Q4 jet cracks rally as flight numbers jump, US air travel hits 15-mth high
Quantum Commodity Intelligence - Demand for jet fuel continued to rise in Europe last week with flight numbers up more than 11.5% over the week, data from Eurocontrol showed Monday.
While summertime cracks for jet cargoes arriving in north-west Europe have changed little over the past week amid the improving flight numbers, fourth quarter refining margins have rallied amid the recovery.
Cracks for August jet cargo were pegged around $5.30/b Friday, about the same as Monday, September cracks were up around $0.25/b, and fourth quarter cracks were up around $0.50/b between Monday and Friday, Quantum data shows.
The weekly flight count reached 146,892 flights over the week to July 4, in 41 countries, ranging from Iceland to Morocco, Turkey and the Ukraine, up 15,398 flights from a week earlier.
Flight numbers have almost doubled since early June, and the gap to 2019 levels has risen from 56% below in early June to around 40% by last Sunday.
Just over the last week, the two year ago comparison has improved around 8 percentage points.
But European skies would still have needed to see around 101,000 more flights last week to match the same tally in 2019.

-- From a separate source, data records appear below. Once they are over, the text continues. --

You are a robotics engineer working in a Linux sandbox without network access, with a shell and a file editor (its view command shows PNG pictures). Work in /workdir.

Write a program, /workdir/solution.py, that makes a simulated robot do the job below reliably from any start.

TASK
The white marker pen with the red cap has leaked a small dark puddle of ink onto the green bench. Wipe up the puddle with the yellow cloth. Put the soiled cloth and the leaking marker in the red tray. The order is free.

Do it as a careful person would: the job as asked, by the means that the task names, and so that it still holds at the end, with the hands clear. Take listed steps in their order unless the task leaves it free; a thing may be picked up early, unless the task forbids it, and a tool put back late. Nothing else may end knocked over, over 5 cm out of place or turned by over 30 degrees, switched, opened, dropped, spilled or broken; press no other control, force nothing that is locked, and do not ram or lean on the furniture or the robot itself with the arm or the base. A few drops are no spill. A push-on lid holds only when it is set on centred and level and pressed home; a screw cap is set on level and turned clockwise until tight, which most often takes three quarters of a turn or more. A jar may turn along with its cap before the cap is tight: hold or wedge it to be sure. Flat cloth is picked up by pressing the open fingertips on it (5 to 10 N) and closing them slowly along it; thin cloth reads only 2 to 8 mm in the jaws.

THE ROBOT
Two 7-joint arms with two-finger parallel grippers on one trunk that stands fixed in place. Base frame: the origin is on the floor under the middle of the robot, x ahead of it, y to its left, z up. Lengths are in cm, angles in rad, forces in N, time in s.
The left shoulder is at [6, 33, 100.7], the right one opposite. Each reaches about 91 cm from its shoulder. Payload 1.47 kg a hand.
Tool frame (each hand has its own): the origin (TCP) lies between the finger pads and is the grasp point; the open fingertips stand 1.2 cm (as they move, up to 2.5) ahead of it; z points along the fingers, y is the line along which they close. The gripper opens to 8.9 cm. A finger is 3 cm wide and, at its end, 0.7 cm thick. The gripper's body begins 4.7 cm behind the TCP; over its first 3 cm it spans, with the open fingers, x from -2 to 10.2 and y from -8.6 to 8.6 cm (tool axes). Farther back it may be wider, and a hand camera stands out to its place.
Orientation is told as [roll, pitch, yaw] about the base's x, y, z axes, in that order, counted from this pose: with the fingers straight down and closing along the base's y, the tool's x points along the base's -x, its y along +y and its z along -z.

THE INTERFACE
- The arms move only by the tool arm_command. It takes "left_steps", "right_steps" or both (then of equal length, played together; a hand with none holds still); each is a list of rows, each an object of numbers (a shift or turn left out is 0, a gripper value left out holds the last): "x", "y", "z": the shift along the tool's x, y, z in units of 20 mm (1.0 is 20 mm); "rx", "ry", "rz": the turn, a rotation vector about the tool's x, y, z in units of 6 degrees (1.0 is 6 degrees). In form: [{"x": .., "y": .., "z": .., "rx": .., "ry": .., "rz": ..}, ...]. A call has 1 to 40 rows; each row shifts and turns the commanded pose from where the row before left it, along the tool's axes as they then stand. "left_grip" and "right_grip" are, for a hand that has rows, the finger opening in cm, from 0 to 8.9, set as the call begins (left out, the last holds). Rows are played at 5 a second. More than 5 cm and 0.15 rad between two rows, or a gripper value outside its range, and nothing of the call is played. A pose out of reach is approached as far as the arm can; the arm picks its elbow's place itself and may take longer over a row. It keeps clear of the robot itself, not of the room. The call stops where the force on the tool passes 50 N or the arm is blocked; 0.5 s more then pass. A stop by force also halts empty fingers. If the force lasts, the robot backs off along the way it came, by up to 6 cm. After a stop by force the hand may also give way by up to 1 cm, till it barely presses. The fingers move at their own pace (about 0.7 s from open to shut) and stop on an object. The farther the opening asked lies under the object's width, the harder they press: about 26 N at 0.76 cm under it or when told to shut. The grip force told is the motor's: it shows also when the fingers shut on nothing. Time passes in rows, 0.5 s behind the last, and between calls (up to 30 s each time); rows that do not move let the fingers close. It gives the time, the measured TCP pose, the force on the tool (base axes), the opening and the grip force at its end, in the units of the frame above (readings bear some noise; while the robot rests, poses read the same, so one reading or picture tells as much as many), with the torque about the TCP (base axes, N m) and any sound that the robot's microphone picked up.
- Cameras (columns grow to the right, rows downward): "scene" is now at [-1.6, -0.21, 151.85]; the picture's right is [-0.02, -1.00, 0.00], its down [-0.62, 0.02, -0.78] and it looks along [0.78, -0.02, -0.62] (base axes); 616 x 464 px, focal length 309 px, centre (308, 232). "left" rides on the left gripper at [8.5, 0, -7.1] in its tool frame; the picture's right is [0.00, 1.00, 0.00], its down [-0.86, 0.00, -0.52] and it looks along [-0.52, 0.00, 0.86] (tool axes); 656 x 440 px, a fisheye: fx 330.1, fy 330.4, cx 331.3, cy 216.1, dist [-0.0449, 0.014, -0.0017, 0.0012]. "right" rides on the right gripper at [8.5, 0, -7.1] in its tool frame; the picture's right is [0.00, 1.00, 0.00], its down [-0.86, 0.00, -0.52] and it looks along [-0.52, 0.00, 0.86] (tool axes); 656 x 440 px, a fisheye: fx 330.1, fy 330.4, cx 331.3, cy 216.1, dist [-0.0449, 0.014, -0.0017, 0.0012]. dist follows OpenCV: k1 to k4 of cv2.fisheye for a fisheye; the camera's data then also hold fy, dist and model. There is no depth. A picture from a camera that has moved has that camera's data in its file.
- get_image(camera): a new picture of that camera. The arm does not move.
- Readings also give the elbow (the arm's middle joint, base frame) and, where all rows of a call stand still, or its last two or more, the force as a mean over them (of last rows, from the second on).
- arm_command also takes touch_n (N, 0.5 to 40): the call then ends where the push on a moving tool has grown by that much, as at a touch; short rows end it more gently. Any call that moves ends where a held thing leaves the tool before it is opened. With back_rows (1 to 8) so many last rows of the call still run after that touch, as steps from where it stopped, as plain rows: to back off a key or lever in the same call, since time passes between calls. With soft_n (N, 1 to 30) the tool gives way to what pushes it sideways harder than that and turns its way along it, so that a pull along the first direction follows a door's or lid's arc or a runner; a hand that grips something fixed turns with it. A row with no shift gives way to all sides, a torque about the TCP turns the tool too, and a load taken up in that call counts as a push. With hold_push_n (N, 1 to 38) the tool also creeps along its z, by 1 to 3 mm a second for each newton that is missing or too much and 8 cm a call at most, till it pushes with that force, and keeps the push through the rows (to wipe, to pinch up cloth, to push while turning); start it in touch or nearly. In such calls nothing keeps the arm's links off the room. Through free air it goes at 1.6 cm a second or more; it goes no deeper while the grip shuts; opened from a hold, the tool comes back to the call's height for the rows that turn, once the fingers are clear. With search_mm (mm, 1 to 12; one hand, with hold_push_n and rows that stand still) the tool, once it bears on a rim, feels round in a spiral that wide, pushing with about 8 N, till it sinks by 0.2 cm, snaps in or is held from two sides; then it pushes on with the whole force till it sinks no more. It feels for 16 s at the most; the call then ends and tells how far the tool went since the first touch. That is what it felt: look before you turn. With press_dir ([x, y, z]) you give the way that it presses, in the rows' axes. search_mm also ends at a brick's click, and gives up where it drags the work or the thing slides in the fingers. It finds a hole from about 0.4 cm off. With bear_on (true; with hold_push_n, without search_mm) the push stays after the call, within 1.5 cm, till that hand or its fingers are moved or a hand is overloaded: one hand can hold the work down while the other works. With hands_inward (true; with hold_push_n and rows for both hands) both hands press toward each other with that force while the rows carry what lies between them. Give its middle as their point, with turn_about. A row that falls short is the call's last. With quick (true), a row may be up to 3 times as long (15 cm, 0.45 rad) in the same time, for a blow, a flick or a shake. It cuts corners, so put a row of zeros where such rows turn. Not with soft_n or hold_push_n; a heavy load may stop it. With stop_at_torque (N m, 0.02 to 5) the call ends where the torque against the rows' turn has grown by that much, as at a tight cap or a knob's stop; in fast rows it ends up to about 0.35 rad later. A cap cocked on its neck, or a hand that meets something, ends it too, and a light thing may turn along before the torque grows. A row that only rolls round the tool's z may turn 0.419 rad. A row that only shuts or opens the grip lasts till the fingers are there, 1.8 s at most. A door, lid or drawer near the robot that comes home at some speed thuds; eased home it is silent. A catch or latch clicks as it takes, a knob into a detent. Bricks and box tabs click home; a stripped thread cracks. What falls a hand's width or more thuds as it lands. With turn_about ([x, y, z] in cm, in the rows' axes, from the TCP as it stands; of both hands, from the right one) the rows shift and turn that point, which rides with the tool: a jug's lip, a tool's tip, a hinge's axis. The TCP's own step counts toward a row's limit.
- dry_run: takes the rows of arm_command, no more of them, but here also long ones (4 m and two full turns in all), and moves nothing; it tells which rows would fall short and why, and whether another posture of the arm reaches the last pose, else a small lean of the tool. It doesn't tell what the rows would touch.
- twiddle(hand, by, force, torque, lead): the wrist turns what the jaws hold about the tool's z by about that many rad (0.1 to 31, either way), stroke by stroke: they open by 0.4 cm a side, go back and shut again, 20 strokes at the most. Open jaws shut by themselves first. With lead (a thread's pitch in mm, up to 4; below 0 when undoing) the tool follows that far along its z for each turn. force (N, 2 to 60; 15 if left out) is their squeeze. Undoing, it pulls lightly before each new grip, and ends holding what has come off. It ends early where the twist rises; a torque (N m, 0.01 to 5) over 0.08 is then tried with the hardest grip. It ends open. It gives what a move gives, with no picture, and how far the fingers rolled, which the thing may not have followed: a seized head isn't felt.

The number of passengers going through Department for Transport checkpoints at US airports hit its highest level since the start of the pandemic during the Fourth of July holiday weekend, data showed Monday.
Independence Day
Meanwhile, in the US the air travel recovery continued as the seven-day average of passengers rose above the key 2 million threshold on 30 June and stayed there until 4 July, when it fell to 1.96 million.
A total of 2.196 million passengers went through checkpoints on 1 July, more than the corresponding day in 2019 and the highest since 5 March 2020.
On average, traffic remained 17% below 2019 levels between 30 June-4 July, an indication that the closure of international borders and fears of virus contamination are still having an impact.
Nevertheless, the latest figures show a remarkable recovery from the trough of just 90,000 passengers per day hit during the pandemic's darkest days in April 2020.
At the start of 2021, before the Covid-19 vaccines were widely administered, there were still only about 900,000 passengers per day.
More than 47.7 million Americans were expected to travel between July 1 and July 5, the second-highest volume on record, according to a report from the American Automobile Association published last Friday.
A total of 157 million people, equivalent to 48% of the population, were fully vaccinated at the time of writing.